I wonder if this will fix built-in decompressor’s lack of multithreading.

That’s actually why I’ve been installing 7-zip (which is multithreaded) on new Windows installs for the past several years: with the explosion of cores available in consumer hardware, the gulf in speed between single-threaded and multi-threaded is vast in this particular case.

With my Ryzen 5950X tower 7-zip will have ripped through an archive while the built-in decompressor is still plodding along. The difference while not quite as large is still significant on CPUs with fewer cores like the 5900X and 12700k.


Oh, but that isn’t the problem. It’s that the old ZIP support issues 1-byte reads exclusively.

https://nitter.net/ericlaw/status/1399856554690715659


> [David Cutler] expressed his low opinion of the Unix process input/output model by reciting "Get a byte, get a byte, get a byte byte byte" to the tune of the finale of Rossini's William Tell Overture.


I don't see what that has anything to do with unix or stdio? The read/write syscalls will happily transfer much larger buffers. If an application invokes the syscalls directly with 1-byte chunks it's on the application. userspace IO buffering to amortize syscall costs exists in pretty much every language.


Cutler didn’t just lose once to Unix, he lost twice. First with VMS in minicomputers, and second with docker on cloud. Now Microsoft are turning windows into an ad infested mess, he’s about to go to loss #3


How can the "loss" be even be blamed on Cutler ? He doesn't choose his CEO


> That’s actually why I’ve been installing 7-zip

You had to before, right? Otherwise you’d simply not be able to decompress RAR, 7z, etc.


My usage of Windows since around 7 or so has consisted almost entirely of gaming, and with that use case it’s rare to encounter archives that aren’t regular old zip files.

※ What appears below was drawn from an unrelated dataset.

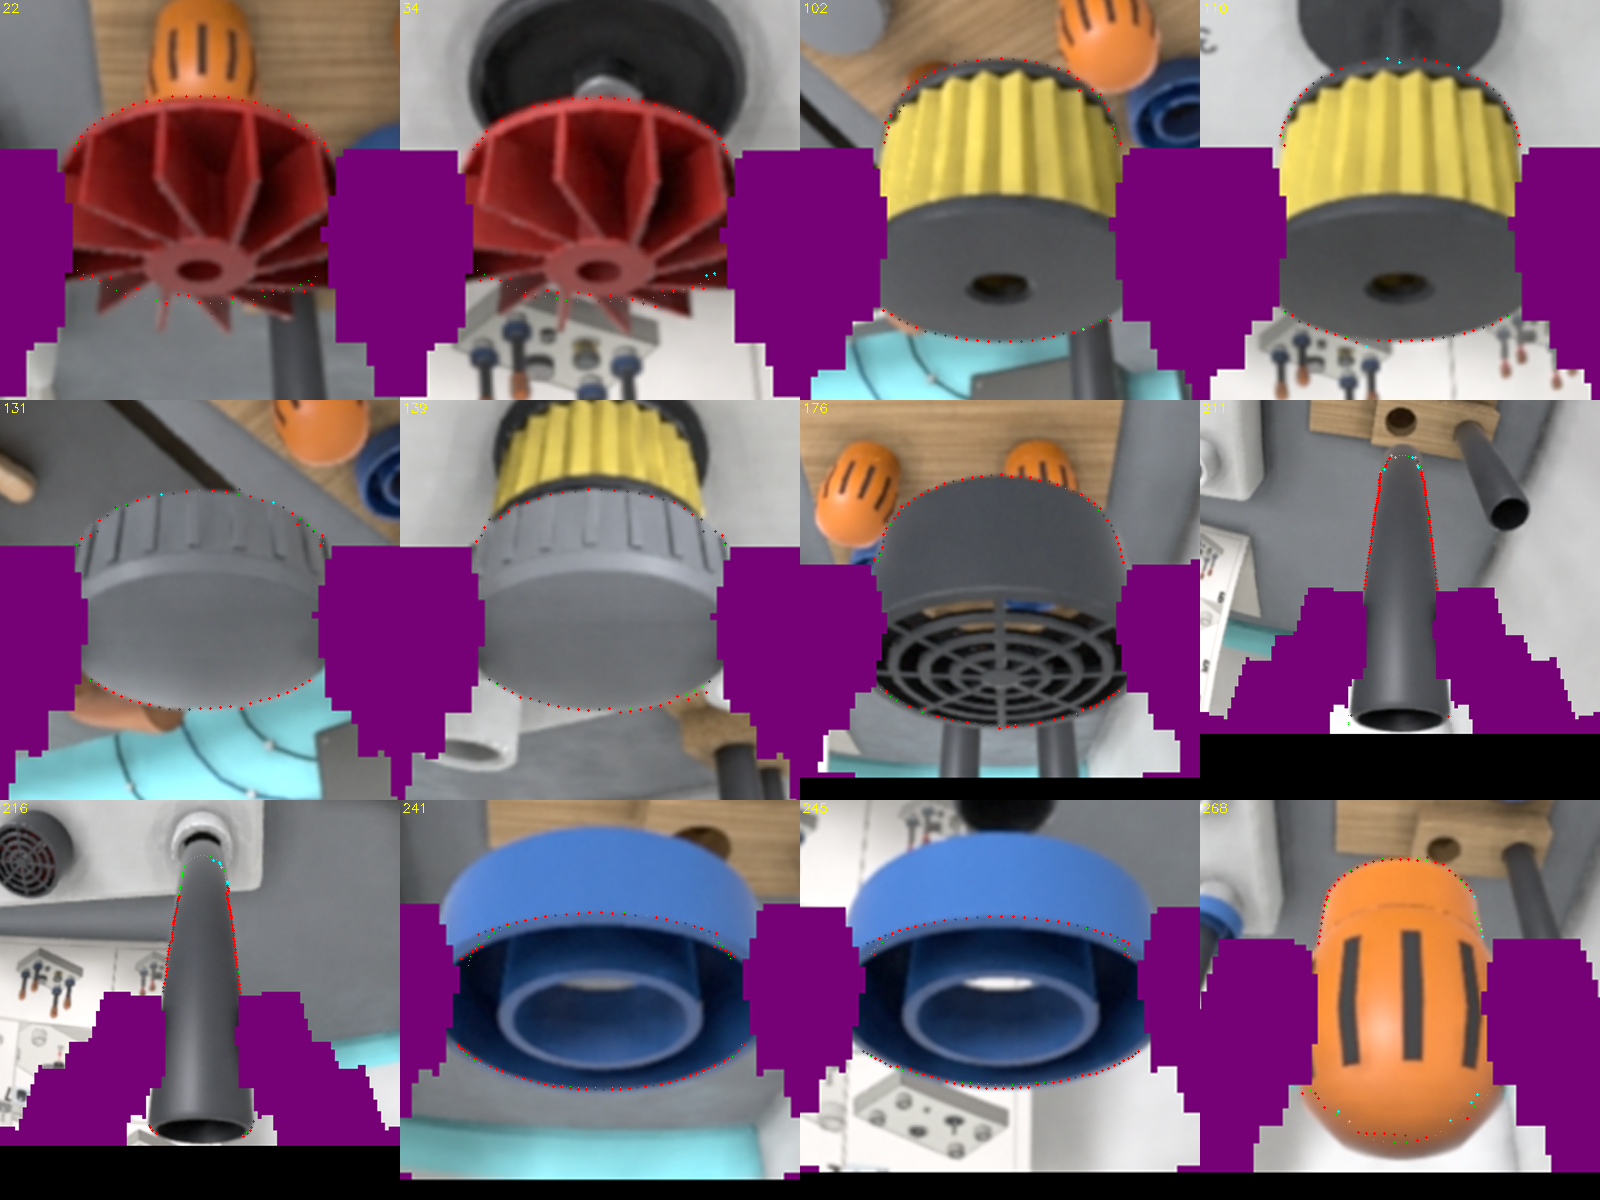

On macOS though, one of the first things I always install is The Unarchiver which similarly decompresses just about anything and readily makes use of available CPU cores. The various archive tools that come with every Linux distro are usually capable enough that I don’t need to install anything extra.


I'm not entirely sure I understand at this point. Is the built-in Windows decompresser not sufficiently parallel for your needs?


I'm actually kinda surprised that even a single-threaded implementation isn't bottlenecked by I/O speed limits.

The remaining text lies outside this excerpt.